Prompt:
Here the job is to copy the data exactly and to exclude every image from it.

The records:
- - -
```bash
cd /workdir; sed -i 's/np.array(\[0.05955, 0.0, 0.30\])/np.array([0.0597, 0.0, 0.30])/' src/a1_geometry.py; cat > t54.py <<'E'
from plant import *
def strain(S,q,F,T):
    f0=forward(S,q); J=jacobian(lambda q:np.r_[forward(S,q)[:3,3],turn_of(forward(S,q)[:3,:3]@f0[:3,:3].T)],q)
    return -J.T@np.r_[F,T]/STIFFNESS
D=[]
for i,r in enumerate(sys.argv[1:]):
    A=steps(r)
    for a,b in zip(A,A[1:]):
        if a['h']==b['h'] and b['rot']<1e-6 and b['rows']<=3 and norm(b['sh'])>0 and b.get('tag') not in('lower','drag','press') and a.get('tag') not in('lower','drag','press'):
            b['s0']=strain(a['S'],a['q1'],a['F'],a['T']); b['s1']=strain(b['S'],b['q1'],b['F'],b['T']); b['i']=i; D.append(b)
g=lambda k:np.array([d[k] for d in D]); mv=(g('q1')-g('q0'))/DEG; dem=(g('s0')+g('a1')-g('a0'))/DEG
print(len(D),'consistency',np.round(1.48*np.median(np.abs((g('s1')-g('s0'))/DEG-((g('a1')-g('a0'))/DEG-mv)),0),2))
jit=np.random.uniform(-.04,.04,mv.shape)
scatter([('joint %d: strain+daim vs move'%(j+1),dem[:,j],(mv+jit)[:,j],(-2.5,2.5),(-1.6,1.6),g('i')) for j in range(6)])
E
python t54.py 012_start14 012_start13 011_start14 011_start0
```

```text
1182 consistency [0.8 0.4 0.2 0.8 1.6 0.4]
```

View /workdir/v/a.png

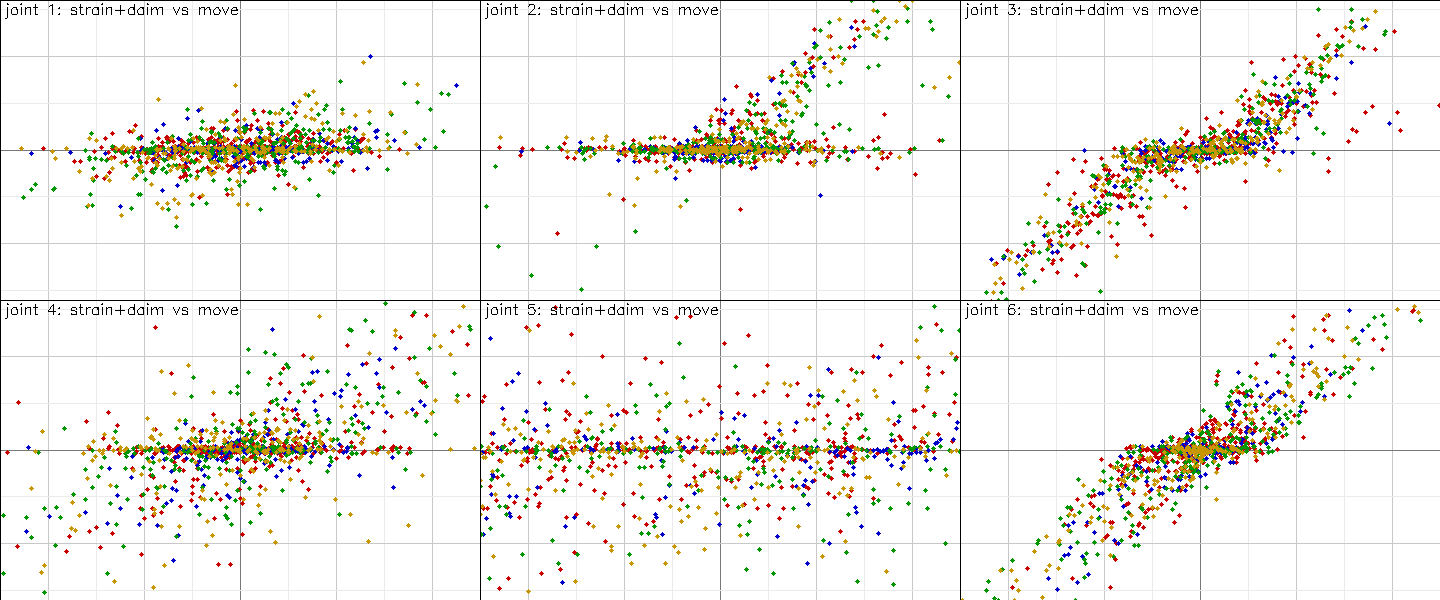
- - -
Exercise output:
```bash
cd /workdir; sed -i 's/np.array(\[0.05955, 0.0, 0.30\])/np.array([0.0597, 0.0, 0.30])/' src/a1_geometry.py; cat > t54.py <<'E'
from plant import *
def strain(S,q,F,T):
    f0=forward(S,q); J=jacobian(lambda q:np.r_[forward(S,q)[:3,3],turn_of(forward(S,q)[:3,:3]@f0[:3,:3].T)],q)
    return -J.T@np.r_[F,T]/STIFFNESS
D=[]
for i,r in enumerate(sys.argv[1:]):
    A=steps(r)
    for a,b in zip(A,A[1:]):
        if a['h']==b['h'] and b['rot']<1e-6 and b['rows']<=3 and norm(b['sh'])>0 and b.get('tag') not in('lower','drag','press') and a.get('tag') not in('lower','drag','press'):
            b['s0']=strain(a['S'],a['q1'],a['F'],a['T']); b['s1']=strain(b['S'],b['q1'],b['F'],b['T']); b['i']=i; D.append(b)
g=lambda k:np.array([d[k] for d in D]); mv=(g('q1')-g('q0'))/DEG; dem=(g('s0')+g('a1')-g('a0'))/DEG
print(len(D),'consistency',np.round(1.48*np.median(np.abs((g('s1')-g('s0'))/DEG-((g('a1')-g('a0'))/DEG-mv)),0),2))
jit=np.random.uniform(-.04,.04,mv.shape)
scatter([('joint %d: strain+daim vs move'%(j+1),dem[:,j],(mv+jit)[:,j],(-2.5,2.5),(-1.6,1.6),g('i')) for j in range(6)])
E
python t54.py 012_start14 012_start13 011_start14 011_start0
```

```text
1182 consistency [0.8 0.4 0.2 0.8 1.6 0.4]
```

View /workdir/v/a.png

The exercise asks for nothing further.